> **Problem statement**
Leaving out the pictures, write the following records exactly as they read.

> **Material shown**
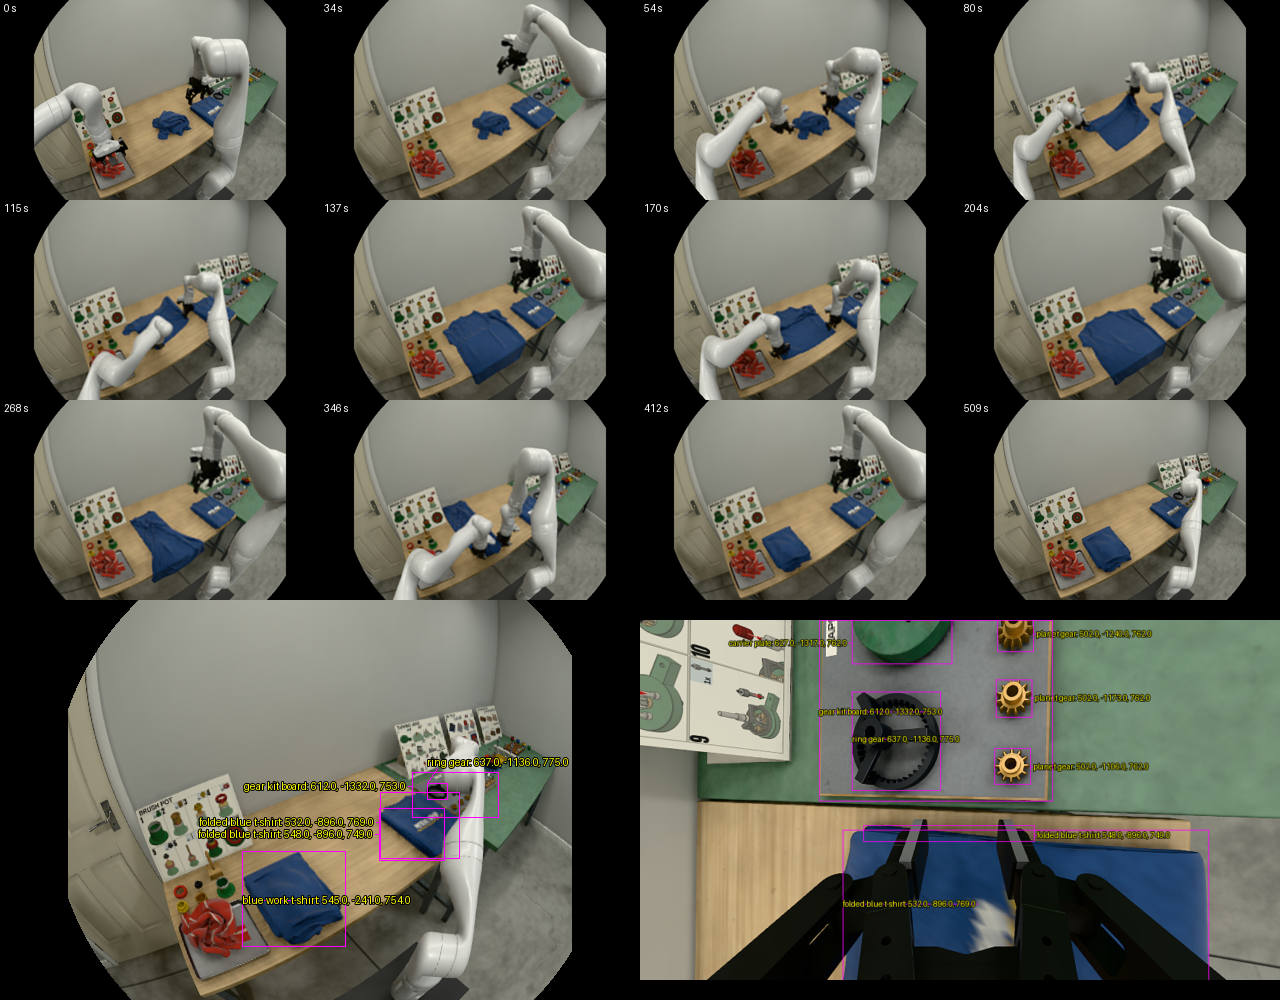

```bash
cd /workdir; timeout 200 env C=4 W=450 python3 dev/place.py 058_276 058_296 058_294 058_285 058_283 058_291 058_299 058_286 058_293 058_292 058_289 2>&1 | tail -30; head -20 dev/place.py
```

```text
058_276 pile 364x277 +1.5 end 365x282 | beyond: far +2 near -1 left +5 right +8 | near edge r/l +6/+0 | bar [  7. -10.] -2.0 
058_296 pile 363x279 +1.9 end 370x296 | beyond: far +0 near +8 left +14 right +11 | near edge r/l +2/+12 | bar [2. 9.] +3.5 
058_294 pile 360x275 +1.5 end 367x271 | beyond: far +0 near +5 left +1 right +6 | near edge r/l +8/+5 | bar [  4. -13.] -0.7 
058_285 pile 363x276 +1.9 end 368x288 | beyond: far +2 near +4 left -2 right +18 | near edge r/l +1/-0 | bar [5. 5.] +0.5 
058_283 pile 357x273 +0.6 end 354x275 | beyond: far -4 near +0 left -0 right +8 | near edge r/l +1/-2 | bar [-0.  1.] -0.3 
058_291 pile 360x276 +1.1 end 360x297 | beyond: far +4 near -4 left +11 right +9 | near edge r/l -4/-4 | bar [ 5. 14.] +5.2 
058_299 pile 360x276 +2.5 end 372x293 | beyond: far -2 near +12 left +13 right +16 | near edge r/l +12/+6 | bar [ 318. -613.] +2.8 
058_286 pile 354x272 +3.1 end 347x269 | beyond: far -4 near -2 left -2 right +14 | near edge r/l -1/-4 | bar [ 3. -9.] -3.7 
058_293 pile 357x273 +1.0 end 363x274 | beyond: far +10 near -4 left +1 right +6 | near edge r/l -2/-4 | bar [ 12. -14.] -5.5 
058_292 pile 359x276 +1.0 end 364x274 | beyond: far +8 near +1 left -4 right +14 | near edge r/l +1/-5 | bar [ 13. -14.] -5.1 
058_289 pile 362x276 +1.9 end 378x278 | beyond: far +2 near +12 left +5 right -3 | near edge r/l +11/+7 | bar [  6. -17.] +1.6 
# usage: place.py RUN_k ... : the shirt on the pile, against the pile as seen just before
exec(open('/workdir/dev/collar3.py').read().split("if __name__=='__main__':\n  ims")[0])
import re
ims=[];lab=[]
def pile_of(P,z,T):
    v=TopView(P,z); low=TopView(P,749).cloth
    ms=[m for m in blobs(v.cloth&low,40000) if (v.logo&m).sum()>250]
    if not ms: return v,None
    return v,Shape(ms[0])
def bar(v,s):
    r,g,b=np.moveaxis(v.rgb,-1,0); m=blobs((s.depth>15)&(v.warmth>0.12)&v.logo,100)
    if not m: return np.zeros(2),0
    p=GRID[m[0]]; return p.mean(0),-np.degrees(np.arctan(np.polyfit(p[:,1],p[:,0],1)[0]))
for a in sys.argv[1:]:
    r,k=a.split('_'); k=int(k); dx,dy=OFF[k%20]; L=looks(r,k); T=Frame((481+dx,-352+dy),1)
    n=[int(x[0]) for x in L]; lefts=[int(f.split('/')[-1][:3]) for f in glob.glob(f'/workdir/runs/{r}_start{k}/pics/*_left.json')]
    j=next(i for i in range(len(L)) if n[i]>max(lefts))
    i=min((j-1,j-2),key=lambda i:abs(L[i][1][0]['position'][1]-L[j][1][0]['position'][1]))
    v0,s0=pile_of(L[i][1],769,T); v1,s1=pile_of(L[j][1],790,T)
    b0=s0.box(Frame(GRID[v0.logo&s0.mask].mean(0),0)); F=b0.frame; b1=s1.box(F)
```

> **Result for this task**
```bash
cd /workdir; timeout 200 env C=4 W=450 python3 dev/place.py 058_276 058_296 058_294 058_285 058_283 058_291 058_299 058_286 058_293 058_292 058_289 2>&1 | tail -30; head -20 dev/place.py
```

```text
058_276 pile 364x277 +1.5 end 365x282 | beyond: far +2 near -1 left +5 right +8 | near edge r/l +6/+0 | bar [  7. -10.] -2.0 
058_296 pile 363x279 +1.9 end 370x296 | beyond: far +0 near +8 left +14 right +11 | near edge r/l +2/+12 | bar [2. 9.] +3.5 
058_294 pile 360x275 +1.5 end 367x271 | beyond: far +0 near +5 left +1 right +6 | near edge r/l +8/+5 | bar [  4. -13.] -0.7 
058_285 pile 363x276 +1.9 end 368x288 | beyond: far +2 near +4 left -2 right +18 | near edge r/l +1/-0 | bar [5. 5.] +0.5 
058_283 pile 357x273 +0.6 end 354x275 | beyond: far -4 near +0 left -0 right +8 | near edge r/l +1/-2 | bar [-0.  1.] -0.3 
058_291 pile 360x276 +1.1 end 360x297 | beyond: far +4 near -4 left +11 right +9 | near edge r/l -4/-4 | bar [ 5. 14.] +5.2 
058_299 pile 360x276 +2.5 end 372x293 | beyond: far -2 near +12 left +13 right +16 | near edge r/l +12/+6 | bar [ 318. -613.] +2.8 
058_286 pile 354x272 +3.1 end 347x269 | beyond: far -4 near -2 left -2 right +14 | near edge r/l -1/-4 | bar [ 3. -9.] -3.7 
058_293 pile 357x273 +1.0 end 363x274 | beyond: far +10 near -4 left +1 right +6 | near edge r/l -2/-4 | bar [ 12. -14.] -5.5 
058_292 pile 359x276 +1.0 end 364x274 | beyond: far +8 near +1 left -4 right +14 | near edge r/l +1/-5 | bar [ 13. -14.] -5.1 
058_289 pile 362x276 +1.9 end 378x278 | beyond: far +2 near +12 left +5 right -3 | near edge r/l +11/+7 | bar [  6. -17.] +1.6 
# usage: place.py RUN_k ... : the shirt on the pile, against the pile as seen just before
exec(open('/workdir/dev/collar3.py').read().split("if __name__=='__main__':\n  ims")[0])
import re
ims=[];lab=[]
def pile_of(P,z,T):
    v=TopView(P,z); low=TopView(P,749).cloth
    ms=[m for m in blobs(v.cloth&low,40000) if (v.logo&m).sum()>250]
    if not ms: return v,None
    return v,Shape(ms[0])
def bar(v,s):
    r,g,b=np.moveaxis(v.rgb,-1,0); m=blobs((s.depth>15)&(v.warmth>0.12)&v.logo,100)
    if not m: return np.zeros(2),0
    p=GRID[m[0]]; return p.mean(0),-np.degrees(np.arctan(np.polyfit(p[:,1],p[:,0],1)[0]))
for a in sys.argv[1:]:
    r,k=a.split('_'); k=int(k); dx,dy=OFF[k%20]; L=looks(r,k); T=Frame((481+dx,-352+dy),1)
    n=[int(x[0]) for x in L]; lefts=[int(f.split('/')[-1][:3]) for f in glob.glob(f'/workdir/runs/{r}_start{k}/pics/*_left.json')]
    j=next(i for i in range(len(L)) if n[i]>max(lefts))
    i=min((j-1,j-2),key=lambda i:abs(L[i][1][0]['position'][1]-L[j][1][0]['position'][1]))
    v0,s0=pile_of(L[i][1],769,T); v1,s1=pile_of(L[j][1],790,T)
    b0=s0.box(Frame(GRID[v0.logo&s0.mask].mean(0),0)); F=b0.frame; b1=s1.box(F)
```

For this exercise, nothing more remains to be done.